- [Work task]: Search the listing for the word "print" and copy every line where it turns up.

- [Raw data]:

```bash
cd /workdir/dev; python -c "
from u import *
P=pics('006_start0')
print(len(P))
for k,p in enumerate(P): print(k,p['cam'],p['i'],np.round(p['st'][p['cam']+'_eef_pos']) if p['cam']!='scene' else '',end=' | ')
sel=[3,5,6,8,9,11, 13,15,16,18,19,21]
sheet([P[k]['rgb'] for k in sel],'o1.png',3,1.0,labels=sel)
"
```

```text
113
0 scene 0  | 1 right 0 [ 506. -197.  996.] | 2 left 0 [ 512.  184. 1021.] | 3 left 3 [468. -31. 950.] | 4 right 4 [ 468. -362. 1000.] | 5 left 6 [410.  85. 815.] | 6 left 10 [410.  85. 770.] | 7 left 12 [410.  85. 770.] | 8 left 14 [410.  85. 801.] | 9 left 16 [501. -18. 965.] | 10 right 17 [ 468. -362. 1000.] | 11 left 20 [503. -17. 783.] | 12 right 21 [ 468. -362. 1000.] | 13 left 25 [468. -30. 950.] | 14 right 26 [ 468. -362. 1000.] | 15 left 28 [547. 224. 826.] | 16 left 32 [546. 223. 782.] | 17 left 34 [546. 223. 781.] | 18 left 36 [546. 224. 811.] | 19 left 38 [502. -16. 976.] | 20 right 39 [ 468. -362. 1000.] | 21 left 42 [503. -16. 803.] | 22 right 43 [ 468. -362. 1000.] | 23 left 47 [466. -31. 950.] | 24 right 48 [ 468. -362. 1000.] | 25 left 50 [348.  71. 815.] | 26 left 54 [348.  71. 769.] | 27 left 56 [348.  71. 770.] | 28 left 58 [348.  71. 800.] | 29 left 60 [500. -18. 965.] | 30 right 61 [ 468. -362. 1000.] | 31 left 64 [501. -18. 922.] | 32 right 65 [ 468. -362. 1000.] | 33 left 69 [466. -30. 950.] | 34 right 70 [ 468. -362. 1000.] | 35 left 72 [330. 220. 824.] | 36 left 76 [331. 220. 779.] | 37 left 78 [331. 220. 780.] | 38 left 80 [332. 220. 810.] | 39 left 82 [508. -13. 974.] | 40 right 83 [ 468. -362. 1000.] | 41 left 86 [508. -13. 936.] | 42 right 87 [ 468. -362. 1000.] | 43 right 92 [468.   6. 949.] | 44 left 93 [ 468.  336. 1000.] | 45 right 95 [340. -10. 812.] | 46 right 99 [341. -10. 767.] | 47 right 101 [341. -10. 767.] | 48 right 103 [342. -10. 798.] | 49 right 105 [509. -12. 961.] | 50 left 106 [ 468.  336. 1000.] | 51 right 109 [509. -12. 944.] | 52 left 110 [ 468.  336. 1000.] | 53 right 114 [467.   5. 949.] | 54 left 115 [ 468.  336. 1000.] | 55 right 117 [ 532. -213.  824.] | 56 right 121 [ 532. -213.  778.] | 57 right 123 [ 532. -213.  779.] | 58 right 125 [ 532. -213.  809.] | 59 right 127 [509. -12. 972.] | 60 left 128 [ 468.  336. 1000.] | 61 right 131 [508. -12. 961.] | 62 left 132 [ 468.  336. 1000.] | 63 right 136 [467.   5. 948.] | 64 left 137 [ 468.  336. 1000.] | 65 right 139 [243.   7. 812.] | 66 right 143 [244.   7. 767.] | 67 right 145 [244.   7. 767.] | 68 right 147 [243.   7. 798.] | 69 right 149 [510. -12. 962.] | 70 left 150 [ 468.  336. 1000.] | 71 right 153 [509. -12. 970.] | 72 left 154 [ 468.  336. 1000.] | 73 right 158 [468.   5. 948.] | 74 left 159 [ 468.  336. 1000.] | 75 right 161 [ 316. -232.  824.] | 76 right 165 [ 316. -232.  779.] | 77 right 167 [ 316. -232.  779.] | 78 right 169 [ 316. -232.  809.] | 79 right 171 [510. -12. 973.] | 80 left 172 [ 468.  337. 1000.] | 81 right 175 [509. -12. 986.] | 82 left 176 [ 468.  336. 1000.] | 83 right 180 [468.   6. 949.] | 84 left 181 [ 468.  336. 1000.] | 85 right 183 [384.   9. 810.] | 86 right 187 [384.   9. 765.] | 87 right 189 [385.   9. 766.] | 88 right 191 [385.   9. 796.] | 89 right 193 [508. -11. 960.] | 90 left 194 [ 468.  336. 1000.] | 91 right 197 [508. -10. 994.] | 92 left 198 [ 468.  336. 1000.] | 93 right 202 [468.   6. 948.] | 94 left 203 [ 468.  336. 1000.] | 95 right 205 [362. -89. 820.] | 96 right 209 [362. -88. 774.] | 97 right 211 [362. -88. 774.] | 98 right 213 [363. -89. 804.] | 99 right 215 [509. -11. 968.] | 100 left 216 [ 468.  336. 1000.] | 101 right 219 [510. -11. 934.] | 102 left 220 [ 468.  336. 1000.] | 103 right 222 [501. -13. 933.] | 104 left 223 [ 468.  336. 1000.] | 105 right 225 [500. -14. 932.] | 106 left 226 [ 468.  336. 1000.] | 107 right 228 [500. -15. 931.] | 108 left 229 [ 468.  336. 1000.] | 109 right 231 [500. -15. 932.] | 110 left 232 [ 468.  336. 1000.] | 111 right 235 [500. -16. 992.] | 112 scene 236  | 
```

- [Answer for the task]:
print(len(P))
for k,p in enumerate(P): print(k,p['cam'],p['i'],np.round(p['st'][p['cam']+'_eef_pos']) if p['cam']!='scene' else '',end=' | ')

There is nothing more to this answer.